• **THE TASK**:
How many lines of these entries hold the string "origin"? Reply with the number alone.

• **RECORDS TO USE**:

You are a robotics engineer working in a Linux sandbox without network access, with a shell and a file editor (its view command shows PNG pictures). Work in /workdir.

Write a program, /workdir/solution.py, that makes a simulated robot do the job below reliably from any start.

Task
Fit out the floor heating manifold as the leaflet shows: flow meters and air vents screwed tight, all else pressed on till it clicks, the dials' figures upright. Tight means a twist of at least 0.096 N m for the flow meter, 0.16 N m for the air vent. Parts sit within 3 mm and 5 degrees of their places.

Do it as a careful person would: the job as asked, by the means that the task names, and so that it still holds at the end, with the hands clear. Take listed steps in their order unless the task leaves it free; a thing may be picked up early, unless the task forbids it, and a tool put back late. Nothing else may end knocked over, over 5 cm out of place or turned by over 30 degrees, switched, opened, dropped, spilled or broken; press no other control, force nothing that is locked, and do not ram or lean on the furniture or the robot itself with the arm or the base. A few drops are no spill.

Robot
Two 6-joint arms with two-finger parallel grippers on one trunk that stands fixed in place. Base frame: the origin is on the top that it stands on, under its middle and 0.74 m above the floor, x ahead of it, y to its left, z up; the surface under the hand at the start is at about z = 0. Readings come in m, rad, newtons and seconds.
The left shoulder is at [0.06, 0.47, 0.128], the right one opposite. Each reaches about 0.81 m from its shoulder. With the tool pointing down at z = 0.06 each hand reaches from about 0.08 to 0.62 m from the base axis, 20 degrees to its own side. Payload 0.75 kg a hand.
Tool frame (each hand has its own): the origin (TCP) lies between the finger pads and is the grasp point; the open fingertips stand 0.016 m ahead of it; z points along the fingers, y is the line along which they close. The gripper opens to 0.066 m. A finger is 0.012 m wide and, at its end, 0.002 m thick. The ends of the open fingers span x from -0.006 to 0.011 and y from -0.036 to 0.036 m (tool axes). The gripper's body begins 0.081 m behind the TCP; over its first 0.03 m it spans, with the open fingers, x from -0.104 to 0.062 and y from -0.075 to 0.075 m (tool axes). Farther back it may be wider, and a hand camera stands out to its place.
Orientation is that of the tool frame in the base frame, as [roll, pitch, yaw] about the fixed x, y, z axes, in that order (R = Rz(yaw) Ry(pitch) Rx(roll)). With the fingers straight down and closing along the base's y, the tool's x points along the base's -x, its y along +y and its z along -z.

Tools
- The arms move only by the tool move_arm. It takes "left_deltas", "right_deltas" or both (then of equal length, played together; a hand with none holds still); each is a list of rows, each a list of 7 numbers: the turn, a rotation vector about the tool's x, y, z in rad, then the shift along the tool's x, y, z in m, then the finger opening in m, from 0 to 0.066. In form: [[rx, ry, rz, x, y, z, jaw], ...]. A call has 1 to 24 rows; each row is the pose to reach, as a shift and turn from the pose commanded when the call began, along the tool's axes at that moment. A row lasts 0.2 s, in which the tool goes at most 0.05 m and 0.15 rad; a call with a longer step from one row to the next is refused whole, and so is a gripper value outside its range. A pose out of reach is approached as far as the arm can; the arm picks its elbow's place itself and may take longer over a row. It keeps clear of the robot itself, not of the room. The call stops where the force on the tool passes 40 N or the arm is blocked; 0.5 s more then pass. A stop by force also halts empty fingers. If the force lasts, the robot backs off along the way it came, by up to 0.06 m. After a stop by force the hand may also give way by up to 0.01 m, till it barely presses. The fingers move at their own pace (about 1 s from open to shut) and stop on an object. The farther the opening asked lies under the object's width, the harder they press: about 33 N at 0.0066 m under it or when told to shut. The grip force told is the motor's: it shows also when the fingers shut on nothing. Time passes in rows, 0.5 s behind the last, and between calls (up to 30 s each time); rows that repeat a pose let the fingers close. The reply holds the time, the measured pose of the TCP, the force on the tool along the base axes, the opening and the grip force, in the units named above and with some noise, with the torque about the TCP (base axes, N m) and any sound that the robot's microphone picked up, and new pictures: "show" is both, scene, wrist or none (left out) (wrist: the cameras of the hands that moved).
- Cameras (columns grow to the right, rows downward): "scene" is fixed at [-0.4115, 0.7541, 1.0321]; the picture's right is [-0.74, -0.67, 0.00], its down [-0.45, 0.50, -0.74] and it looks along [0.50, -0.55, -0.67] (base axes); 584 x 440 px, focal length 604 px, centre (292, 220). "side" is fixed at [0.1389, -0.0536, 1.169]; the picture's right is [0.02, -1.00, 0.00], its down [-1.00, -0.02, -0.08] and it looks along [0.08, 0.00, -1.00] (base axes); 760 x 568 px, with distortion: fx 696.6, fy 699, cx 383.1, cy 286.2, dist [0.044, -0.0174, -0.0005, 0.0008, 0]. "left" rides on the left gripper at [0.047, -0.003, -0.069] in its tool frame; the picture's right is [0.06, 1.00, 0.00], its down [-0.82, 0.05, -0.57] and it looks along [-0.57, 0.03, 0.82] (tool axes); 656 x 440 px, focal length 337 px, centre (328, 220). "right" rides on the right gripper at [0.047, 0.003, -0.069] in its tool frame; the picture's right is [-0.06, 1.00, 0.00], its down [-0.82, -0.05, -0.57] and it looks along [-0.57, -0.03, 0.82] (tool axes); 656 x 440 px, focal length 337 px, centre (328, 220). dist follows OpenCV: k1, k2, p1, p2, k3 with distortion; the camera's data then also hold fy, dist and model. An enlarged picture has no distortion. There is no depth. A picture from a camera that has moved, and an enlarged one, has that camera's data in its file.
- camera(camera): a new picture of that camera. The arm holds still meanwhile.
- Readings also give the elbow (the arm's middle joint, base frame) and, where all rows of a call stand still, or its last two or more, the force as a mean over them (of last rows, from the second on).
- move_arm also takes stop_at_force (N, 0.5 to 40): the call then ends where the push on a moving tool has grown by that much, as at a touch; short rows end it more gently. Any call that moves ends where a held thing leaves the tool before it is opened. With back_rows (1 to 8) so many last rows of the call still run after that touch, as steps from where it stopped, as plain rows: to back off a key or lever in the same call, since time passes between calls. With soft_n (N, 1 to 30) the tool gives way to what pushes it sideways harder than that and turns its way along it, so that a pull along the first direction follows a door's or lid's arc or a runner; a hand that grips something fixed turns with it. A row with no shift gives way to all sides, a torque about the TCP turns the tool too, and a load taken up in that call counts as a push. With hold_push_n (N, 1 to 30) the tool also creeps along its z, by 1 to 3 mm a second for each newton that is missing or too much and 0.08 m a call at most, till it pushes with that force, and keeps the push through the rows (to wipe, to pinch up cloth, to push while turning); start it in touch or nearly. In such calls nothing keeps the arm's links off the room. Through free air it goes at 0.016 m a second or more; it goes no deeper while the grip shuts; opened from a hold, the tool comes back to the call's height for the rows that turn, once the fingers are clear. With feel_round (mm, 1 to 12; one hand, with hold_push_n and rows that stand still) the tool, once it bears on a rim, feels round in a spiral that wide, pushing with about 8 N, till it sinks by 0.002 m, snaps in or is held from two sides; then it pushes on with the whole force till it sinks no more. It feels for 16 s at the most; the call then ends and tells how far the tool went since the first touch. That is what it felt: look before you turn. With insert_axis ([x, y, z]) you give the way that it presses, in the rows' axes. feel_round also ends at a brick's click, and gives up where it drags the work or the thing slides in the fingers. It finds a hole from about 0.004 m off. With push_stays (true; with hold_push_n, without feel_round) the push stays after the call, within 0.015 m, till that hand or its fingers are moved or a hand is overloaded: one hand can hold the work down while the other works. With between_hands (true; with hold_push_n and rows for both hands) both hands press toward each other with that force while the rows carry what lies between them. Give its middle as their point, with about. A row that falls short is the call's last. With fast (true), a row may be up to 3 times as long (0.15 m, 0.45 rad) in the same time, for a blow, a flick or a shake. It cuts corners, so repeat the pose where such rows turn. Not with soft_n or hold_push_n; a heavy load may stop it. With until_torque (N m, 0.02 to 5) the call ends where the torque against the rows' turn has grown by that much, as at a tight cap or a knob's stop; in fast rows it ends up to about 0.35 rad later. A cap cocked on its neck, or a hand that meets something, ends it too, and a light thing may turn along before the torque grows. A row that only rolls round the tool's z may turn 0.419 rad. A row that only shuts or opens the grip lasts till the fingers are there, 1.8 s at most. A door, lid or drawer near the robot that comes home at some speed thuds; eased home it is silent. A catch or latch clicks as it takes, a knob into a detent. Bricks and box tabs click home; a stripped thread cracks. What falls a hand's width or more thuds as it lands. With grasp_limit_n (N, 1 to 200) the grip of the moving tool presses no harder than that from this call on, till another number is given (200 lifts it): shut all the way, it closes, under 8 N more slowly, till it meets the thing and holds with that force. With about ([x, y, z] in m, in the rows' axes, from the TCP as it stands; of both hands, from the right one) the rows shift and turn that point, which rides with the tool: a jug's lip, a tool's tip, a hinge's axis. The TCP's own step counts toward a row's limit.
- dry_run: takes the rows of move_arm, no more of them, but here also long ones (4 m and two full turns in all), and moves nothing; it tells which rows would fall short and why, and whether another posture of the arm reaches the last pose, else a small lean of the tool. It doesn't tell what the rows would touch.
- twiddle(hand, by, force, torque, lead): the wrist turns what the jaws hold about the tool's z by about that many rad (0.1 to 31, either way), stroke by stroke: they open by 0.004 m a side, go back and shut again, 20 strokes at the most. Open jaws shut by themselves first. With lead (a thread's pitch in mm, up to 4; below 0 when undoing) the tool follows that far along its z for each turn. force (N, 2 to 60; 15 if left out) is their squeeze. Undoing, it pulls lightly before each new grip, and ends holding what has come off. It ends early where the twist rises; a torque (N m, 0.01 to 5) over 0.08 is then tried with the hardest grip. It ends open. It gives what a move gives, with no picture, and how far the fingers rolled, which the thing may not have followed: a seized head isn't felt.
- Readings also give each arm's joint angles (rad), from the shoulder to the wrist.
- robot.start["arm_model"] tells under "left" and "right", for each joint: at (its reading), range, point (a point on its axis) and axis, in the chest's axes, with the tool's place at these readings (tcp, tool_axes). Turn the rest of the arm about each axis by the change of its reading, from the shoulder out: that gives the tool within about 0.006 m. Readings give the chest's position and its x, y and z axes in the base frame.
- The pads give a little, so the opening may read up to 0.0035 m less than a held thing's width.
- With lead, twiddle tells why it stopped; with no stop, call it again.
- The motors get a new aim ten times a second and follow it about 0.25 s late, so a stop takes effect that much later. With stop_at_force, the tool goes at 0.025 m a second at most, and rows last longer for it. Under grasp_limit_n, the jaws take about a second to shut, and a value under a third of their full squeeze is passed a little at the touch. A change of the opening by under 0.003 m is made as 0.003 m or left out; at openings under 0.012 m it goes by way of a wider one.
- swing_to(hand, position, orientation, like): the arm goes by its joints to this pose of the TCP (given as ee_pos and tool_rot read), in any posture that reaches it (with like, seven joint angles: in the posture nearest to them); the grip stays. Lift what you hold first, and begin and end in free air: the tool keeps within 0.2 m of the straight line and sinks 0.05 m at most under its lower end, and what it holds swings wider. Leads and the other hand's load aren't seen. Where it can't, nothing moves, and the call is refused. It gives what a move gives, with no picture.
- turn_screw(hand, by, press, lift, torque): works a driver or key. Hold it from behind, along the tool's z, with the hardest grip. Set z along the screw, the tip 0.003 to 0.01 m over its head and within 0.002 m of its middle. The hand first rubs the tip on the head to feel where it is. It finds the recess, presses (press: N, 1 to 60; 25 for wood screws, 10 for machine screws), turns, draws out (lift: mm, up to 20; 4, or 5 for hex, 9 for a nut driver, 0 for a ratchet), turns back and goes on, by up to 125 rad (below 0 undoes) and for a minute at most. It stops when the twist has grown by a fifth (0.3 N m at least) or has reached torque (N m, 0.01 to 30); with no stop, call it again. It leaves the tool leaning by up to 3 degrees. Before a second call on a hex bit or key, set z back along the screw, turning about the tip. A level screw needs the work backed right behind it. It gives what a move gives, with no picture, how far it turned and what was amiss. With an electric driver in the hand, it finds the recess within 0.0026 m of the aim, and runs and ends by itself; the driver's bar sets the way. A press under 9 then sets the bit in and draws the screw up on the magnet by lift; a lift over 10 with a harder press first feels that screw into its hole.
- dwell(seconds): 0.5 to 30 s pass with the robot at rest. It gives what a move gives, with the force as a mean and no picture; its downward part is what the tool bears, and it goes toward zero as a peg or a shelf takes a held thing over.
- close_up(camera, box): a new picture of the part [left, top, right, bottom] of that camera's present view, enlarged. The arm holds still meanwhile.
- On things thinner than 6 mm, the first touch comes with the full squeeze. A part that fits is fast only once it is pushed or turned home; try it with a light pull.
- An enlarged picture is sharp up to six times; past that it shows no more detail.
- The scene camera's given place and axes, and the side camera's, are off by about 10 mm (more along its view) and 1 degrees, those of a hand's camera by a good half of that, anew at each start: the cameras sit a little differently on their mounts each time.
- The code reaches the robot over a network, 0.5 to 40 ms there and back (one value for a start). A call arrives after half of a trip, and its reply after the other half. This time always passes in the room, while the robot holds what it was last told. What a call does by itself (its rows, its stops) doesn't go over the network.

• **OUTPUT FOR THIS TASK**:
2